言うなれば、刑事とその相棒みたいな、そんな関係に。
綾子を初めて家に上げ、あげた直後に言われた言葉が「汚い」という暴言だった。いや、確かに洗濯物も中途半端で、皿の大小も揃えず置いている、誇りがテレビの上にたまっているような家を見たら汚いと誰でも言ってしまうだろう。だが、上がって直後言う台詞ではないんじゃないかと少し腹が立った。
三週間一緒にいることが多かったが、相棒らしいと言えば相棒らしいが、性格が合わないのか、かなり些細な事で喧嘩をする。俺と空はそういう点では気があっていたんだろう。だから、こういう喧嘩が日常茶飯事なのは何というか不思議な感覚だった。
俺は、ギシィと座るとかなり沈むソファに腰掛けテーブルに広げた資料に目を通した。綾子が集めてきてくれた資料と、俺が独自に調べた資料。そのどれもが、爆破事件の、爆弾魔高賀藤子に関するものだった。綾子は、高校時代の写真と藤子の写真をも持ってきてくれ、また高校時代どんな性格だったのかも教えてくれた。
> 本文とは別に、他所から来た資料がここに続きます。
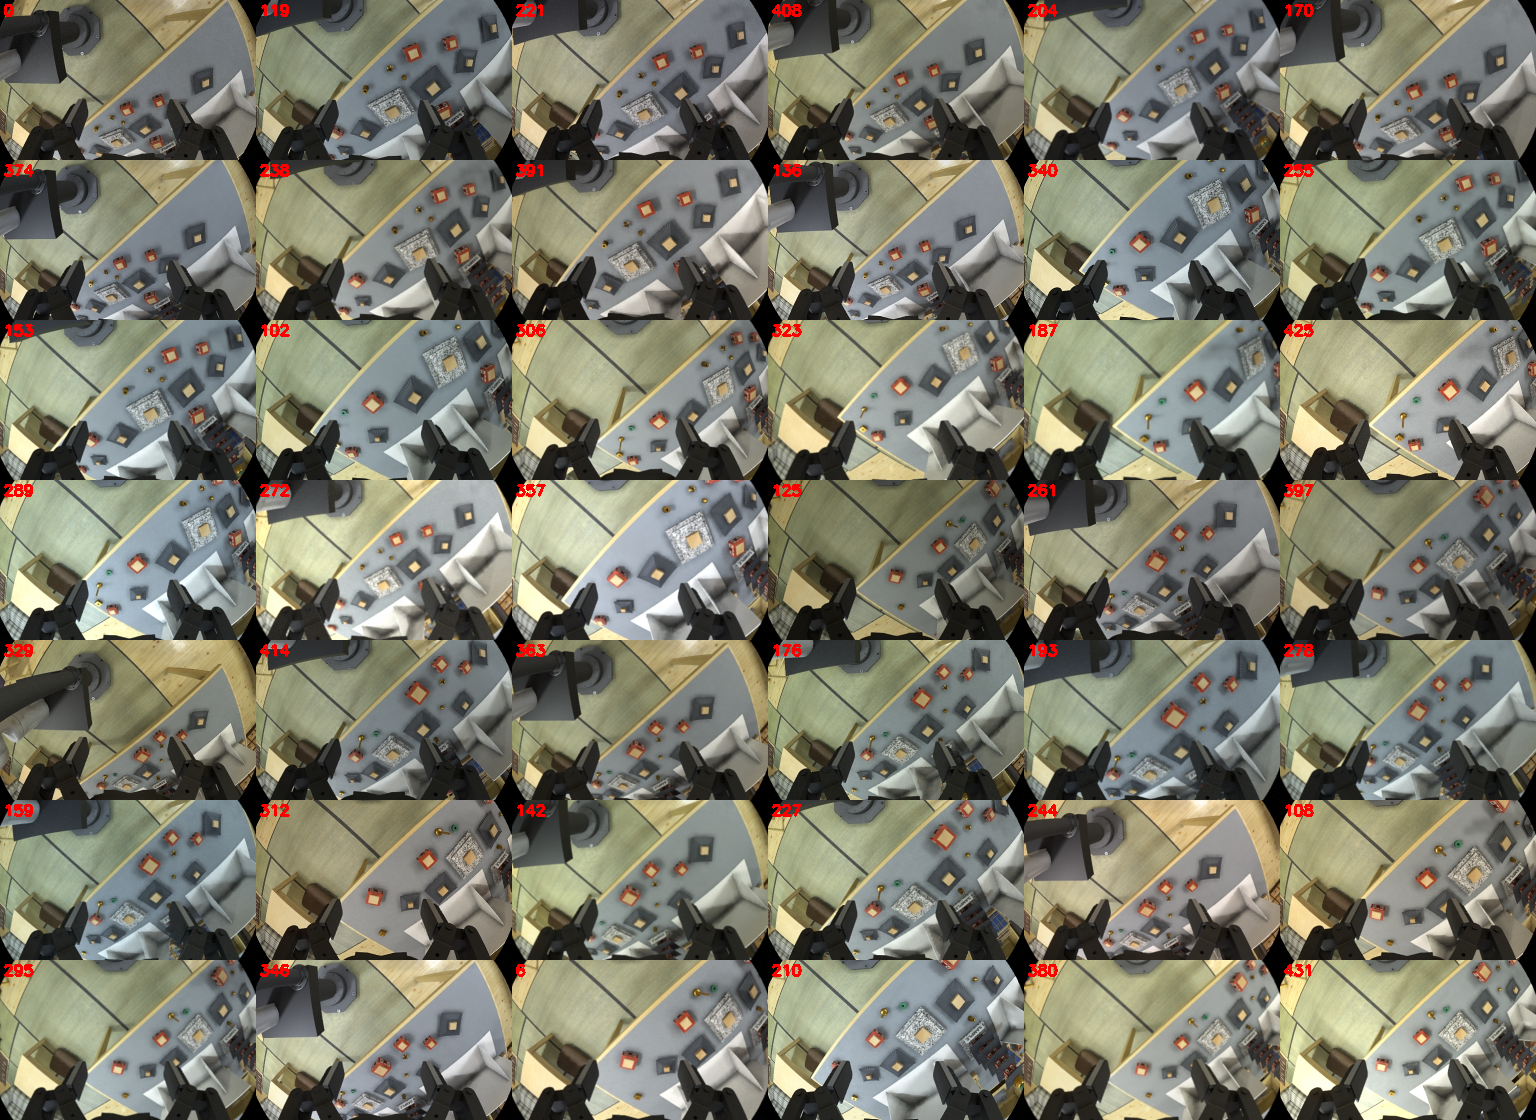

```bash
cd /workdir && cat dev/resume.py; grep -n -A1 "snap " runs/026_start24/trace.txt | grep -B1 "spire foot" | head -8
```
高賀藤子は所謂ぶりっこのような感じの女で、多方面に媚びを売るあざとい女だったらしい。高校に入ったばかりだったか、教師に手を出そうとしていたという噂もあったらしく、目だった子ではあったらしい。だが、目立っていたのにもかかわらず彼女の裏の顔を知る者は綾子以外いなかったとか。
「お前はいつ気づいたんだよ」
「……いつだったか、はっきりは覚えていないが、結構早く。彼奴に目をつけられたとき、彼奴に言われたんだ。『藤子は綾子ちゃんのことだーいすき。藤子のものになってくれるまで、綾子ちゃんの周りの人達みーんな殺すからね』ってな」
「……そ、そんなキャラなのか」
「藤子をまねしただけだ」
ご丁寧に声色と仕草までつけて綾子は教えてくれた。その様子が、顔にも何にも合ってなくて苦笑する。
綾子は、俺の反応を見て眉間にしわを寄せたが、何も言わなかった。
「兎に角、何故目をつけられたかは分からないが、気づいた頃にはずっと付きまとわれていたし、隣にいるような女だった。だから、それが当たり前になっていって、でも裏で彼奴は爆破事件を起こしていた」
「……そうか」
ダチが犯罪者としったらどういう感情を抱くだろうか。
苦しい? 悲しい? 恐ろしい? 綾子がその時何を思ったかまでは分からないが、いい気はしなかっただろう。それも、自分を見て欲しいが為に犯罪に手を染めて、そりゃぁ、関わりたくないと思っても当然だろう。目を背けたいのも。ああいうタイプは、離れれば飽きるだろうと綾子は踏んだのだろうが、逆効果だったようだ。
「それで、そんなド執着女は同じ学校に行かなかったのかよ」
「ああ、それがアタシには謎なんだ。でも、確かに彼奴は看護師になりたいって感じじゃないし、風の噂では、海外留学したとか聞いたが……連絡先も知らない。彼奴が勝手にアタシの連絡先を知っているってだけで」
「それ恐怖じゃね?」
全くだ。と綾子は呆れたように言った。だが、それが頻繁していたせいで、綾子にとってそれが当たり前になってしまっていたのだろう。慣れというのは恐ろしい。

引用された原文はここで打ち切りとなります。